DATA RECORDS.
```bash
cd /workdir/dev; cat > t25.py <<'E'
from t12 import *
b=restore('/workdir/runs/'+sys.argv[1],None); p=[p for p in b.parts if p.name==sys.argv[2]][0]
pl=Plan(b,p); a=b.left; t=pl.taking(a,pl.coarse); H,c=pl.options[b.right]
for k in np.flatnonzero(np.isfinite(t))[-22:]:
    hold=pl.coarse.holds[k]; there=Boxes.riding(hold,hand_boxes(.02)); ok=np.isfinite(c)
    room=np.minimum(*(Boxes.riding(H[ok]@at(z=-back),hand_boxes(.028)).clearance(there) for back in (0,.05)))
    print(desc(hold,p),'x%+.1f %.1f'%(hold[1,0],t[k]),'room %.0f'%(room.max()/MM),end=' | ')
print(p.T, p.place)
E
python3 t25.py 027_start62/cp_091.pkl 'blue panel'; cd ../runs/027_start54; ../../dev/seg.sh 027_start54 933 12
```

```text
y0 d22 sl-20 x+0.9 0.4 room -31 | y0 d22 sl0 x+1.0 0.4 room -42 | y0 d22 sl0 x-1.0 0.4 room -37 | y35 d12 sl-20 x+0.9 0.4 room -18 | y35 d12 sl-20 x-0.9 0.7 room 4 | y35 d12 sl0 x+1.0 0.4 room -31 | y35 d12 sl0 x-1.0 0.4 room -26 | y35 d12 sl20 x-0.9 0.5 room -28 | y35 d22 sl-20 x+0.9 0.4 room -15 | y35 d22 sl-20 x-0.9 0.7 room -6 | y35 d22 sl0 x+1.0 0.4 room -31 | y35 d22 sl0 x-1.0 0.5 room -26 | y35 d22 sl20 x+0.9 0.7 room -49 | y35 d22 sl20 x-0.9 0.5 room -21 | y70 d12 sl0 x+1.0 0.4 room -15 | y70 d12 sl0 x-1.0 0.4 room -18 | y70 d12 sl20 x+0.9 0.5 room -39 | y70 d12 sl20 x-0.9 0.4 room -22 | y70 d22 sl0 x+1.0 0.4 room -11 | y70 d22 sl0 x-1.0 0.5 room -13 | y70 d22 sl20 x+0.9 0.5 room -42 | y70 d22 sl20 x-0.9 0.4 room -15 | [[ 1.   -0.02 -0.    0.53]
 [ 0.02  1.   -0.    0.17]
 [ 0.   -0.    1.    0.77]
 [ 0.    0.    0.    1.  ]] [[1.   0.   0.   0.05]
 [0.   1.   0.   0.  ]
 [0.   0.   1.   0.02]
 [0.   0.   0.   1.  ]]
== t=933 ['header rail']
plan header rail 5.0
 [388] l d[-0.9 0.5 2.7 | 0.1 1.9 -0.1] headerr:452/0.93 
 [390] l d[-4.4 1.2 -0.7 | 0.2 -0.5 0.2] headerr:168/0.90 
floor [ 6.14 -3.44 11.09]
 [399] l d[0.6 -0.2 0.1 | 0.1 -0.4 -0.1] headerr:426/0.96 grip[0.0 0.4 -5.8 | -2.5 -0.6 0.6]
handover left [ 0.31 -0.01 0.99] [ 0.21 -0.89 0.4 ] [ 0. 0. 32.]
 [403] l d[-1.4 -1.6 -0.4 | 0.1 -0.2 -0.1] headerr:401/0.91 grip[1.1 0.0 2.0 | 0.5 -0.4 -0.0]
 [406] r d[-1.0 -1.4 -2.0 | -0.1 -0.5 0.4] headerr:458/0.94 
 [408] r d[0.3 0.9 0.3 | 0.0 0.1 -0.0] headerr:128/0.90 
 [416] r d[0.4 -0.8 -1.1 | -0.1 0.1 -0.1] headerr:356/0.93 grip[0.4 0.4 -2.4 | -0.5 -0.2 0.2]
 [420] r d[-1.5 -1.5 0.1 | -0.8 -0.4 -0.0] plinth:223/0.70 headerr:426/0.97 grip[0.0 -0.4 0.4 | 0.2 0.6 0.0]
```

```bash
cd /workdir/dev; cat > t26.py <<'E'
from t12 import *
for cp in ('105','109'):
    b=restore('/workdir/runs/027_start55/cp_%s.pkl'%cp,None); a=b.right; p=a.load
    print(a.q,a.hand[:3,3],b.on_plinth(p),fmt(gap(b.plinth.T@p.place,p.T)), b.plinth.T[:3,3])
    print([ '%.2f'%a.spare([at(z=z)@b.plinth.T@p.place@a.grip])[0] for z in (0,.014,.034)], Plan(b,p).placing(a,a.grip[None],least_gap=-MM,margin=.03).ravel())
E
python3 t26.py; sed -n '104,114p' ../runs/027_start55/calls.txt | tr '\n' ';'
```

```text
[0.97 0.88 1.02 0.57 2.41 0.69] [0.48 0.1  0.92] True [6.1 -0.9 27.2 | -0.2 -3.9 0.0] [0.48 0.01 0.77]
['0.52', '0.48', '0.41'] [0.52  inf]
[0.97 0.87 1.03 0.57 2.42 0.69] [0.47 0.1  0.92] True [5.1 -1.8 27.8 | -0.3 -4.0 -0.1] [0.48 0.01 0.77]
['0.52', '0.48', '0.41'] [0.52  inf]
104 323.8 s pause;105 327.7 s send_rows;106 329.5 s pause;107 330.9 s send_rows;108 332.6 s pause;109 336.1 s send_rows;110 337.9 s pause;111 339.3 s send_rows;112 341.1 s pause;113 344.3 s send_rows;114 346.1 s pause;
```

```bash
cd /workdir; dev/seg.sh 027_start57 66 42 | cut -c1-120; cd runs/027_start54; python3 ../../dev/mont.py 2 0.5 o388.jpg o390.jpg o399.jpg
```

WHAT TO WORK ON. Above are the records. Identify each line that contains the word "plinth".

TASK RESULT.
 [420] r d[-1.5 -1.5 0.1 | -0.8 -0.4 -0.0] plinth:223/0.70 headerr:426/0.97 grip[0.0 -0.4 0.4 | 0.2 0.6 0.0]
    print(a.q,a.hand[:3,3],b.on_plinth(p),fmt(gap(b.plinth.T@p.place,p.T)), b.plinth.T[:3,3])
    print([ '%.2f'%a.spare([at(z=z)@b.plinth.T@p.place@a.grip])[0] for z in (0,.014,.034)], Plan(b,p).placing(a,a.grip[None],least_gap=-MM,margin=.03).ravel())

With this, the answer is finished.